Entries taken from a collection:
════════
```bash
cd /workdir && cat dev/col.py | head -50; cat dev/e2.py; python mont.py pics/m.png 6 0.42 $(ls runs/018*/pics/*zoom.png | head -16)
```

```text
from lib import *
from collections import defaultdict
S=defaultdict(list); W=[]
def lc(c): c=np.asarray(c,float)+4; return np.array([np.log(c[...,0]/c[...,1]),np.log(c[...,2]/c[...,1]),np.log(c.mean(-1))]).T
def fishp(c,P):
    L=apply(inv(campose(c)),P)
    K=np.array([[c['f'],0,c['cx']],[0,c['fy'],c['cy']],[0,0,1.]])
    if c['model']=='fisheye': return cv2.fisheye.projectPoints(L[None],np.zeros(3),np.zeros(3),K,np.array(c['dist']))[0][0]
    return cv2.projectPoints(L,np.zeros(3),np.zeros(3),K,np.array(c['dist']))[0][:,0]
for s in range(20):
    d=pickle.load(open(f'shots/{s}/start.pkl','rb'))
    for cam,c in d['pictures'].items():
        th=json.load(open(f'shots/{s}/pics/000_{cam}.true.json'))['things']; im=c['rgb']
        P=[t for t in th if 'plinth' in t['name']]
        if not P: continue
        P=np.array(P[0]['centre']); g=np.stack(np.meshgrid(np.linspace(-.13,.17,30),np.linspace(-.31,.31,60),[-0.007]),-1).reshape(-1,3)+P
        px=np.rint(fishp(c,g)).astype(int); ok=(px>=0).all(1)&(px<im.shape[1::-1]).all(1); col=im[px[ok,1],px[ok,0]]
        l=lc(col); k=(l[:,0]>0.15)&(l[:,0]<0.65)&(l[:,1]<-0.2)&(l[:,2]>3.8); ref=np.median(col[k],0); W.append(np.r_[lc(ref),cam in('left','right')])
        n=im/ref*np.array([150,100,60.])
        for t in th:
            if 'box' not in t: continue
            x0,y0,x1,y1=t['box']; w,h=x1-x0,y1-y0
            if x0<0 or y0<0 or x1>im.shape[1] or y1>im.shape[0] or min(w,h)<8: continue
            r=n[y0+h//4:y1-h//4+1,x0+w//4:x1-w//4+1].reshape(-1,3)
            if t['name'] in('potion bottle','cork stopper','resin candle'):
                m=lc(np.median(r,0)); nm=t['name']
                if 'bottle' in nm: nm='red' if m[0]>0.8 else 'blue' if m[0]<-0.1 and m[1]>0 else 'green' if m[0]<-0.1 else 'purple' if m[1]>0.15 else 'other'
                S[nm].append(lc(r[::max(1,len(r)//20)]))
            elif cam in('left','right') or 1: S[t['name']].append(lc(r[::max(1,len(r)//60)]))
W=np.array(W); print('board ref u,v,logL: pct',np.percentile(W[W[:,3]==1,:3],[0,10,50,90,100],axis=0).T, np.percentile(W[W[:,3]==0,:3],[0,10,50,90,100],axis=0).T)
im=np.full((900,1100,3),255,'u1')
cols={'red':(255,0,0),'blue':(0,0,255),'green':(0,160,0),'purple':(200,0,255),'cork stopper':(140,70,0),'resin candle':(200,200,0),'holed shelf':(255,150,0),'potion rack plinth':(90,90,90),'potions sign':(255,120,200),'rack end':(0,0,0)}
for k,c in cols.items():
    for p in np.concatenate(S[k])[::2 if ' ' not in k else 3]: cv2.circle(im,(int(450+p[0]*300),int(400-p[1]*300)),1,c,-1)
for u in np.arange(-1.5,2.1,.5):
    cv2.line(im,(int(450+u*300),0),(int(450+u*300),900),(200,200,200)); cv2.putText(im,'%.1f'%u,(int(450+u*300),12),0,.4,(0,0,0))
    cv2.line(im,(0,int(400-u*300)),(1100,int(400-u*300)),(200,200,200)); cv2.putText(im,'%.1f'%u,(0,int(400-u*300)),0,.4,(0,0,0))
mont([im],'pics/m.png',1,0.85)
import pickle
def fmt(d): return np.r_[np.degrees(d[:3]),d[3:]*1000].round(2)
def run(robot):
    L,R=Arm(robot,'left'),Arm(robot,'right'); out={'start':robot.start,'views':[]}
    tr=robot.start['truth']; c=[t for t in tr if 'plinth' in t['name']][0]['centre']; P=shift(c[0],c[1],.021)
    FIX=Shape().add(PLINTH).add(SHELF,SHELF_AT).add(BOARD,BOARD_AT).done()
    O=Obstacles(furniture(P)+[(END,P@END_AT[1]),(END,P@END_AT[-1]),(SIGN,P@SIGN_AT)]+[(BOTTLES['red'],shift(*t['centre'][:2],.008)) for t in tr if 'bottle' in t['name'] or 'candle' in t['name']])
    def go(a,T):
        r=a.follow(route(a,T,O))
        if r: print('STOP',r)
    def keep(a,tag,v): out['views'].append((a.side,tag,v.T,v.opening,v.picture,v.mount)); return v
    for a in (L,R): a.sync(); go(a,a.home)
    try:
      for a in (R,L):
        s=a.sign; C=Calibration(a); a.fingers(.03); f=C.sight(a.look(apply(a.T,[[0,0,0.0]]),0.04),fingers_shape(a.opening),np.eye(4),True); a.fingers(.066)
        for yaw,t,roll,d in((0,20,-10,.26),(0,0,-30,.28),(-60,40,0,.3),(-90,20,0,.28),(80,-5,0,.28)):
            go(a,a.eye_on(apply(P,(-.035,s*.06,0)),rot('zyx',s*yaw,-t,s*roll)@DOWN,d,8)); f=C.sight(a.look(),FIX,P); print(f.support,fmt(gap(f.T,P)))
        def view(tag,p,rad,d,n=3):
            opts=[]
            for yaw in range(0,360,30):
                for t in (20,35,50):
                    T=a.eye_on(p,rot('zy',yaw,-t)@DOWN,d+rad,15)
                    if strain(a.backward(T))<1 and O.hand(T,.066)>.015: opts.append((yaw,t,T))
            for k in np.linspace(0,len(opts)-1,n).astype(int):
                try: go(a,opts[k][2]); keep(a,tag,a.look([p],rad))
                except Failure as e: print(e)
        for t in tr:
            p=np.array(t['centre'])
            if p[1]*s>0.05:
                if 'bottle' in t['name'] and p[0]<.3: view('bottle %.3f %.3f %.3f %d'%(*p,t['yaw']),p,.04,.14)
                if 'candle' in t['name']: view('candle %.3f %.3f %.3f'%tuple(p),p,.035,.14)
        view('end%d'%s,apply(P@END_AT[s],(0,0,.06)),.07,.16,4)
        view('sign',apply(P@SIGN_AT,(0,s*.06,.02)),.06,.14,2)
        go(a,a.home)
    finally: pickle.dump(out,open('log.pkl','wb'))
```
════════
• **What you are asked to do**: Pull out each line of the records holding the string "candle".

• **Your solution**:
            if t['name'] in('potion bottle','cork stopper','resin candle'):
cols={'red':(255,0,0),'blue':(0,0,255),'green':(0,160,0),'purple':(200,0,255),'cork stopper':(140,70,0),'resin candle':(200,200,0),'holed shelf':(255,150,0),'potion rack plinth':(90,90,90),'potions sign':(255,120,200),'rack end':(0,0,0)}
    O=Obstacles(furniture(P)+[(END,P@END_AT[1]),(END,P@END_AT[-1]),(SIGN,P@SIGN_AT)]+[(BOTTLES['red'],shift(*t['centre'][:2],.008)) for t in tr if 'bottle' in t['name'] or 'candle' in t['name']])
                if 'candle' in t['name']: view('candle %.3f %.3f %.3f'%tuple(p),p,.035,.14)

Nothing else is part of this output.